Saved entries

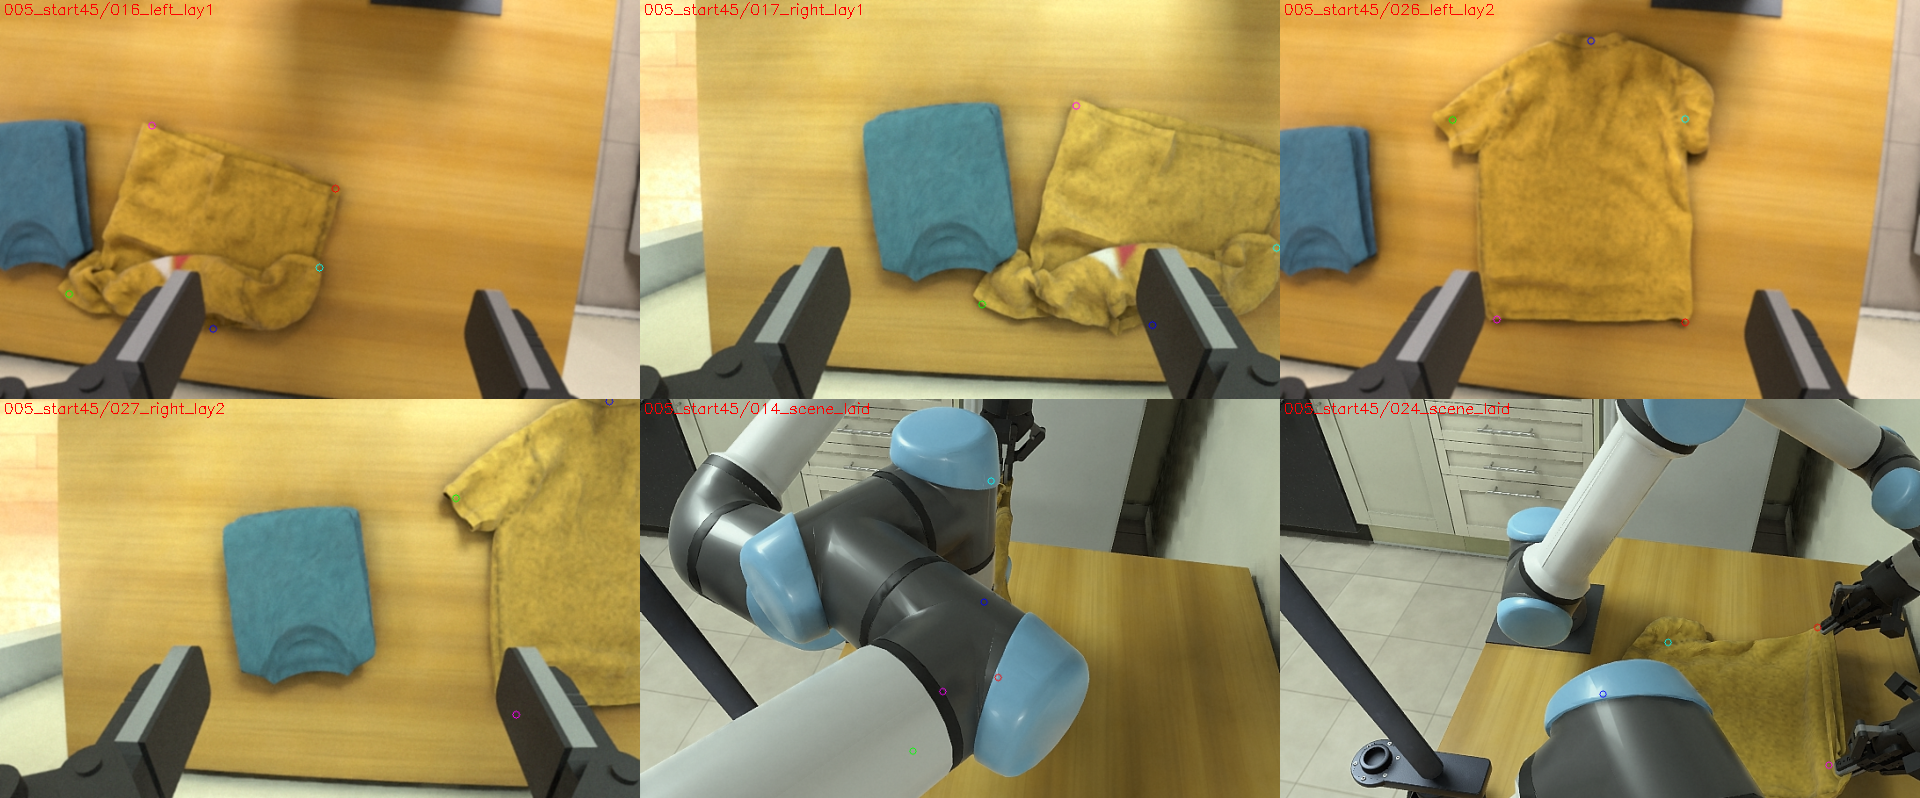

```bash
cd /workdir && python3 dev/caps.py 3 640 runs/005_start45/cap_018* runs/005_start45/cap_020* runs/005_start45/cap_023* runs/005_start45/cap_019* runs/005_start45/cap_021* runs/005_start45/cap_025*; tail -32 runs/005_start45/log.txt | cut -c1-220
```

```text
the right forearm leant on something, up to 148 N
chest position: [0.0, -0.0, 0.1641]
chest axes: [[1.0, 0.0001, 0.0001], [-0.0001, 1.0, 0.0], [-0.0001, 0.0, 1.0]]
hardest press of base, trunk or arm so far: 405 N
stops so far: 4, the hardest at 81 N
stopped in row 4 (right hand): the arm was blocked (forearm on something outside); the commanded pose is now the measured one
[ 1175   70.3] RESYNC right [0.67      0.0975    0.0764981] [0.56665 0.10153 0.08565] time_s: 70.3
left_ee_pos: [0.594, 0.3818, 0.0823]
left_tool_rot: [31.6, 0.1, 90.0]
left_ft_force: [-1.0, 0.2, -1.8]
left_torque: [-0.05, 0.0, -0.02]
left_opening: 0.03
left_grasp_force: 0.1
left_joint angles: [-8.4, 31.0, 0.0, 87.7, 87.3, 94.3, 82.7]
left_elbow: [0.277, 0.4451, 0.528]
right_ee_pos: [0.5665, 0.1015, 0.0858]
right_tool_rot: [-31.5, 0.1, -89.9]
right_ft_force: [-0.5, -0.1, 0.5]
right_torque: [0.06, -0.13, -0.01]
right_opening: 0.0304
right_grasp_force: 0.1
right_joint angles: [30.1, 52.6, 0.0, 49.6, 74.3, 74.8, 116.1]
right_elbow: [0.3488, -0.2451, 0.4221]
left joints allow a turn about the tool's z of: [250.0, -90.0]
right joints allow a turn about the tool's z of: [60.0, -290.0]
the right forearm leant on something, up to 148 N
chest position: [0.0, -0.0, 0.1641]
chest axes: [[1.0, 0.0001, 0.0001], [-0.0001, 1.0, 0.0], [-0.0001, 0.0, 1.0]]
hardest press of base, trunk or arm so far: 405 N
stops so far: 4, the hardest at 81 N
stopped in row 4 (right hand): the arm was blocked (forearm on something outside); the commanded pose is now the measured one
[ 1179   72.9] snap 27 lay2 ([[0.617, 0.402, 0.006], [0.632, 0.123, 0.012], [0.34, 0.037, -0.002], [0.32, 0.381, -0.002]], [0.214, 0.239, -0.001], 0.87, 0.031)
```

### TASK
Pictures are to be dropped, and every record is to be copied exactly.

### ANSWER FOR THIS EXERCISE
```bash
cd /workdir && python3 dev/caps.py 3 640 runs/005_start45/cap_018* runs/005_start45/cap_020* runs/005_start45/cap_023* runs/005_start45/cap_019* runs/005_start45/cap_021* runs/005_start45/cap_025*; tail -32 runs/005_start45/log.txt | cut -c1-220
```

```text
the right forearm leant on something, up to 148 N
chest position: [0.0, -0.0, 0.1641]
chest axes: [[1.0, 0.0001, 0.0001], [-0.0001, 1.0, 0.0], [-0.0001, 0.0, 1.0]]
hardest press of base, trunk or arm so far: 405 N
stops so far: 4, the hardest at 81 N
stopped in row 4 (right hand): the arm was blocked (forearm on something outside); the commanded pose is now the measured one
[ 1175   70.3] RESYNC right [0.67      0.0975    0.0764981] [0.56665 0.10153 0.08565] time_s: 70.3
left_ee_pos: [0.594, 0.3818, 0.0823]
left_tool_rot: [31.6, 0.1, 90.0]
left_ft_force: [-1.0, 0.2, -1.8]
left_torque: [-0.05, 0.0, -0.02]
left_opening: 0.03
left_grasp_force: 0.1
left_joint angles: [-8.4, 31.0, 0.0, 87.7, 87.3, 94.3, 82.7]
left_elbow: [0.277, 0.4451, 0.528]
right_ee_pos: [0.5665, 0.1015, 0.0858]
right_tool_rot: [-31.5, 0.1, -89.9]
right_ft_force: [-0.5, -0.1, 0.5]
right_torque: [0.06, -0.13, -0.01]
right_opening: 0.0304
right_grasp_force: 0.1
right_joint angles: [30.1, 52.6, 0.0, 49.6, 74.3, 74.8, 116.1]
right_elbow: [0.3488, -0.2451, 0.4221]
left joints allow a turn about the tool's z of: [250.0, -90.0]
right joints allow a turn about the tool's z of: [60.0, -290.0]
the right forearm leant on something, up to 148 N
chest position: [0.0, -0.0, 0.1641]
chest axes: [[1.0, 0.0001, 0.0001], [-0.0001, 1.0, 0.0], [-0.0001, 0.0, 1.0]]
hardest press of base, trunk or arm so far: 405 N
stops so far: 4, the hardest at 81 N
stopped in row 4 (right hand): the arm was blocked (forearm on something outside); the commanded pose is now the measured one
[ 1179   72.9] snap 27 lay2 ([[0.617, 0.402, 0.006], [0.632, 0.123, 0.012], [0.34, 0.037, -0.002], [0.32, 0.381, -0.002]], [0.214, 0.239, -0.001], 0.87, 0.031)
```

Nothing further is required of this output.